Photo Credit: Micolo J | |
Just 9 days after writing this article, Parse announced they’re shutting down. Parse is a cloud database (with many other back-end services) that many have built their mobile and web applications on top of (myself included). Just like that, in one swoop, many applications will die a swift death unless significant effort is put in to move them to another service. This further reinforces my point about the mortal web. You cant just build something and expect it to live any reasonable amount of time without continual maintenance.
I’ve been building websites for the last 15 years or so, and during that time I’ve seen the rise and fall of many web technologies.
One of the most depressing thoughts I have about web development is that the average lifespan of a website or web app is about 5-10 years.
You can take the same size workforce that built many of Europe’s still-standing thousand-year-old buildings, put them to work on building an enterprise web app, and in about the same amount of time it would take them to build one of those timeless buildings, you’d have an app that would stand for 5 years if continually maintained.
The story of coryshaw.com
About 10 years ago I got ahold of this domain (coryshaw.com), installed WordPress on my shared hosting, and wrote a few articles. That timeless content I wrote ended up living for a couple of years. It was barely a toddler! Life got busy and I didn’t take the time to update WordPress. As a result, my database got hacked into by a bot and injected with hundreds of pages of spam.
Feeling overwhelmed with the task of cleaning out the spam and de-hacking my site, I declared website bankruptcy and started over with a clean database and WordPress installation. I then wrote a few more heart-felt timeless posts of wisdom, and once again got busy with life and work.
Fast forward another few years, and the site once again got hacked into (you have to be quick on that WordPress update trigger). This time I spent a few hours cleaning it out, but it was a major hassle.
Fast forward another few years, and for no good reason every page of my site was replaced with some obscure php error message: “Warning: Cannot modify header information - headers already sent”. I literally fixed it by pulling up a config file and re-saving it on my server. Huh?
All of these things happened without me lifting a finger…probably as a result of me not lifting a finger to continually maintain the software that serves my content.
This is just one story that sings to the same tune as many other of the side projects I’ve built over the years.
When I write or build something, I want it to live forever without having to continually maintain something else. Like an eternal paperback book.
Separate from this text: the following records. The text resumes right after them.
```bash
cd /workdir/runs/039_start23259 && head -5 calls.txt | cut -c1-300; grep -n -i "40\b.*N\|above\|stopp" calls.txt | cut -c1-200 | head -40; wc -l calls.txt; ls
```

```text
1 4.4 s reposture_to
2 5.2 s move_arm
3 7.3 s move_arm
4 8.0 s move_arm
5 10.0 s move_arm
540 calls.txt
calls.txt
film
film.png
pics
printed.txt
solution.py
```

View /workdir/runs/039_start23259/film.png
Creating an eternal website
Building a static website used to be a really tedious task where every HTML file would have the same header/footer code, and updating things later was a messy task of find and replace. Eventually back-end technologies arose to solve many of these problems, but at the expense of adding dependencies into the stack, and mortalizing your site.
Enter Static Website Generators
Thanks to some modern frameworks like Jeckyl, Hugo, and many others, you can now have the best of both worlds. Static site generators give you all the fancy tools provided by your average back end technology: DRY development, partials, layouts, themes, and most importantly, content that is completely isolated from the rest of that other stuff. They generate your entire site as static HTML files on your local machine, ready to send to your web host of choice, where they can live eternally without (hopefully) a single external dependency.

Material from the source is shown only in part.